Diphtheria is a highly contagious bacterial infection that mainly affects the nose and throat of a patient. Sometimes, it may also affect the skin. It is easily preventable if caught in time but may otherwise prove to be fatal. Today, there are vaccines available and most countries vaccinate babies against this disease. But in some low- and middle-income countries, diphtheria can still cause sporadic outbreaks in unvaccinated and partially-vaccinated communities. According to reports, the number of diphtheria cases reported globally has being increasing gradually. In 2018, there were 16,651 reported cases, more than double the yearly average for 1996-2017 (8,105 cases). This is a worrying trend and scientists from the UK and India say that this may be because diphtheria, a relatively easily-preventable infection, is evolving to become resistant to a number of classes of antibiotics and in future could lead to vaccine escape. The researchers, led by scientists at the University of Cambridge, say that the impact of COVID-19 on diphtheria vaccination schedules, coupled with a rise in the number of infections, risk the disease once more becoming a major global threat.
Diphtheria is primarily caused by the bacterium Corynebacterium diphtheriae and is mainly spread via droplets from coughs and sneezes, or through close contact with someone who is infected. In most cases, the bacteria can cause acute infections, driven by the diphtheria toxin, the key target of the vaccine. However, non-toxigenic C. diphtheria can also cause disease, often in the form of systemic infections.

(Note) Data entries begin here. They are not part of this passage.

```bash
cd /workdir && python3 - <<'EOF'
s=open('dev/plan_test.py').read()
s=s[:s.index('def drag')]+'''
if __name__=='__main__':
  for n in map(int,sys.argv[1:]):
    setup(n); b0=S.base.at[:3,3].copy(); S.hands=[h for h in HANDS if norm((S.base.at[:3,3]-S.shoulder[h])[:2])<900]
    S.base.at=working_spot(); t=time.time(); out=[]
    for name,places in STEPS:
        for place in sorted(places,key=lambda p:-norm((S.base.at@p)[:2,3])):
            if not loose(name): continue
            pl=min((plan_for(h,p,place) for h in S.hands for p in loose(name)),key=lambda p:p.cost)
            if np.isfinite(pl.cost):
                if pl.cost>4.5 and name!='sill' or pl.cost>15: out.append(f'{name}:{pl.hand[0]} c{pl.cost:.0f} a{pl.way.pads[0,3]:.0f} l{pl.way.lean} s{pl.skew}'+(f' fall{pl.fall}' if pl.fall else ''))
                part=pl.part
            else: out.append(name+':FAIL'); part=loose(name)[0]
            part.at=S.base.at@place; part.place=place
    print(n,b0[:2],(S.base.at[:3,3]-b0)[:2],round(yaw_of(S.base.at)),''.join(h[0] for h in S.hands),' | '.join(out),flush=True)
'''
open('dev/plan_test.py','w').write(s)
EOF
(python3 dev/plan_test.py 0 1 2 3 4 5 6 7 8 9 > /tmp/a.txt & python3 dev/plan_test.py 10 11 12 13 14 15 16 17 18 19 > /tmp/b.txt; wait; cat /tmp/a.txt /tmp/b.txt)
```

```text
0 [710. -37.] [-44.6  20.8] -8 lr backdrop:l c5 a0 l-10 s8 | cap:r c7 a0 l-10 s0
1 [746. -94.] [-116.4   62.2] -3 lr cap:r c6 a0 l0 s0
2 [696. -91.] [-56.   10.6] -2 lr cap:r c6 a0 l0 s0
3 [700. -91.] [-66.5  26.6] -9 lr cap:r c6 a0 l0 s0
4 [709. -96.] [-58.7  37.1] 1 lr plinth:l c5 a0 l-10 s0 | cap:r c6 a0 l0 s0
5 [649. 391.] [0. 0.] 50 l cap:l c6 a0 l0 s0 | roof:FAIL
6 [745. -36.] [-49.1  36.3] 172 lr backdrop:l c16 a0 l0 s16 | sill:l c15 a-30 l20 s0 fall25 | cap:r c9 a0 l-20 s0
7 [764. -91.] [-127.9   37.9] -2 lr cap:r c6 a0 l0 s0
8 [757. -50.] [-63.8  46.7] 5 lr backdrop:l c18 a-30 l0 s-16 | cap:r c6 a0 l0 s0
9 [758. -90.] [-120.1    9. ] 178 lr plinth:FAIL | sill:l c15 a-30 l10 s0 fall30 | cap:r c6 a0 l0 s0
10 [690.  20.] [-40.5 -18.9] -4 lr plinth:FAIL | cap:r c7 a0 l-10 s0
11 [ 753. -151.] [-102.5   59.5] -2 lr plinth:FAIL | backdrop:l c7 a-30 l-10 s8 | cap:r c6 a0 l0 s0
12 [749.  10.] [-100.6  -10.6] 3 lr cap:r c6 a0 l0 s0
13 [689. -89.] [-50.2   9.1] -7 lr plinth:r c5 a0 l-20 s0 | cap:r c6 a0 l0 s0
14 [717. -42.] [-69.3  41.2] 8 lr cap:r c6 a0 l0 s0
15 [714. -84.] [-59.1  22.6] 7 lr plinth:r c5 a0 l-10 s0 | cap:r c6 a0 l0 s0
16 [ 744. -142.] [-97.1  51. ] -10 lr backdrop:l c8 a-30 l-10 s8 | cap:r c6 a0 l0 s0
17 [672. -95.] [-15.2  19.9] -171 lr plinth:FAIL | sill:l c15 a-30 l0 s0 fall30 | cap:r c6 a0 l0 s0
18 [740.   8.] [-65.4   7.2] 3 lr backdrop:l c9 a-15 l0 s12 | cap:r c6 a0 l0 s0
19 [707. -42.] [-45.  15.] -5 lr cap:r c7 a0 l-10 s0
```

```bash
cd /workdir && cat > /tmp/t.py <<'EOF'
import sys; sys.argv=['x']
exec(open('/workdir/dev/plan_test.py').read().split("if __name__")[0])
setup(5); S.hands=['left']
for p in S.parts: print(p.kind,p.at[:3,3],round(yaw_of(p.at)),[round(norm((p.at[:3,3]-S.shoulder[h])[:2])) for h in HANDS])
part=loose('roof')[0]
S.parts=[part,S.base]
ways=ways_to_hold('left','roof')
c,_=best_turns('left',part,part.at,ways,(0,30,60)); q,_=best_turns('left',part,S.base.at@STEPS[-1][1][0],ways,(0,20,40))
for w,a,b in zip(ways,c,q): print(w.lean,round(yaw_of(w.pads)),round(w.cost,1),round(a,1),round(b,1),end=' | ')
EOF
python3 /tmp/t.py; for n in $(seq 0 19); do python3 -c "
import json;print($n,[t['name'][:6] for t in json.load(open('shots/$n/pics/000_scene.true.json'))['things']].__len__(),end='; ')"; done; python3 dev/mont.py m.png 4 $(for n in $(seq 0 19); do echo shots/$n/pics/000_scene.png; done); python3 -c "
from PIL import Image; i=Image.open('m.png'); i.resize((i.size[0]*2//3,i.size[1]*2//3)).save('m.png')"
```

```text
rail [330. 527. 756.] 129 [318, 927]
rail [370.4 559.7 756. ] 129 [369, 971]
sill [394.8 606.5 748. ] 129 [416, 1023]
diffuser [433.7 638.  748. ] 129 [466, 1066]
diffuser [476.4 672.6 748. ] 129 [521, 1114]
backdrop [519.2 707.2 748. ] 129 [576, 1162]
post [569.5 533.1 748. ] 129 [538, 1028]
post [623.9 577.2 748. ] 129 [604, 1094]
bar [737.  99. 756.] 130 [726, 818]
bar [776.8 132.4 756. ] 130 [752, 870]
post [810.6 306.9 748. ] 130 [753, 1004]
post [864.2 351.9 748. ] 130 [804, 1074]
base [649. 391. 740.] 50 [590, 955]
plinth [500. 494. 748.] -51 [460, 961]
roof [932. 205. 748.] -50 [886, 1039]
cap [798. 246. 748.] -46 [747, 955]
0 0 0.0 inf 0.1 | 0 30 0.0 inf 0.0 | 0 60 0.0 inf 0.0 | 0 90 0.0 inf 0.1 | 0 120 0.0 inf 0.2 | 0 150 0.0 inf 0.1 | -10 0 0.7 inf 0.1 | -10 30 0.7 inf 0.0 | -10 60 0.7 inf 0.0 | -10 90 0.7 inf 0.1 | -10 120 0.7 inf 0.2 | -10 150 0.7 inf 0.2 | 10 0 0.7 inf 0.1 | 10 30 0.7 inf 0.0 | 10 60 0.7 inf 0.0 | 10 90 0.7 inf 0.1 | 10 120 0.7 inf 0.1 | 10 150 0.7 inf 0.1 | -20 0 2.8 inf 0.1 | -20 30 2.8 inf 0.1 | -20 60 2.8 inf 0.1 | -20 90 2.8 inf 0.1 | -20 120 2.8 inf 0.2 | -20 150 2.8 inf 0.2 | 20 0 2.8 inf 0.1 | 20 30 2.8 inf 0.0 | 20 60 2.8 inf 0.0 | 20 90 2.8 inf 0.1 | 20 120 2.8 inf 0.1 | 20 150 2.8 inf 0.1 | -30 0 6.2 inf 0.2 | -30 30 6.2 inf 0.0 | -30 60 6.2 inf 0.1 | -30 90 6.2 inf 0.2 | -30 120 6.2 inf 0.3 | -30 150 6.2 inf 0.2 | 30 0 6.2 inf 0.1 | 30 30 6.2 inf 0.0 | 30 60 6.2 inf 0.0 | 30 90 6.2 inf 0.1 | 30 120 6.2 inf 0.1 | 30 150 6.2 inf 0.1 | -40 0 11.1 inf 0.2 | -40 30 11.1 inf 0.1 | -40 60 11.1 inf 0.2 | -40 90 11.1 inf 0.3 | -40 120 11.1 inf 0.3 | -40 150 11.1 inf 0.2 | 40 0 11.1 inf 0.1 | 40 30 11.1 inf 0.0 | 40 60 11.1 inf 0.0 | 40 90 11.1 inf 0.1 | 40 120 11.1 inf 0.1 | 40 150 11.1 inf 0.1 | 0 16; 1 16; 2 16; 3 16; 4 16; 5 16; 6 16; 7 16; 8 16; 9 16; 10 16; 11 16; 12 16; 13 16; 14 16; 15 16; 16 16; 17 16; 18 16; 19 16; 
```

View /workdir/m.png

In the above-mentioned study, published in Nature Communications, researchers used genomics to map infections, including a subset from India, where over half of the globally reported cases occurred in 2018. By analysing the genomes of 61 bacteria isolated from patients and combining these with 441 publicly available genomes, the researchers were able to build a phylogenetic tree -- a genetic 'family tree' -- to see how the infections are related and understand how they spread. They also used this information to assess the presence of antimicrobial resistance (AMR) genes and assess toxin variation.
The researchers found clusters to genetically-similar bacteria isolated from multiple continents, most commonly Asia and Europe. This indicates that C. diphtheriae has been established in the human population for at least over a century, spreading across the globe as populations migrated. The main disease-causing component of C. diphtheriae is the diphtheria toxin, which is encoded by the tox gene. It is this component that is targeted by vaccines. In total, the researchers found 18 different variants of the tox gene, of which several had the potential to change the structure of the toxin.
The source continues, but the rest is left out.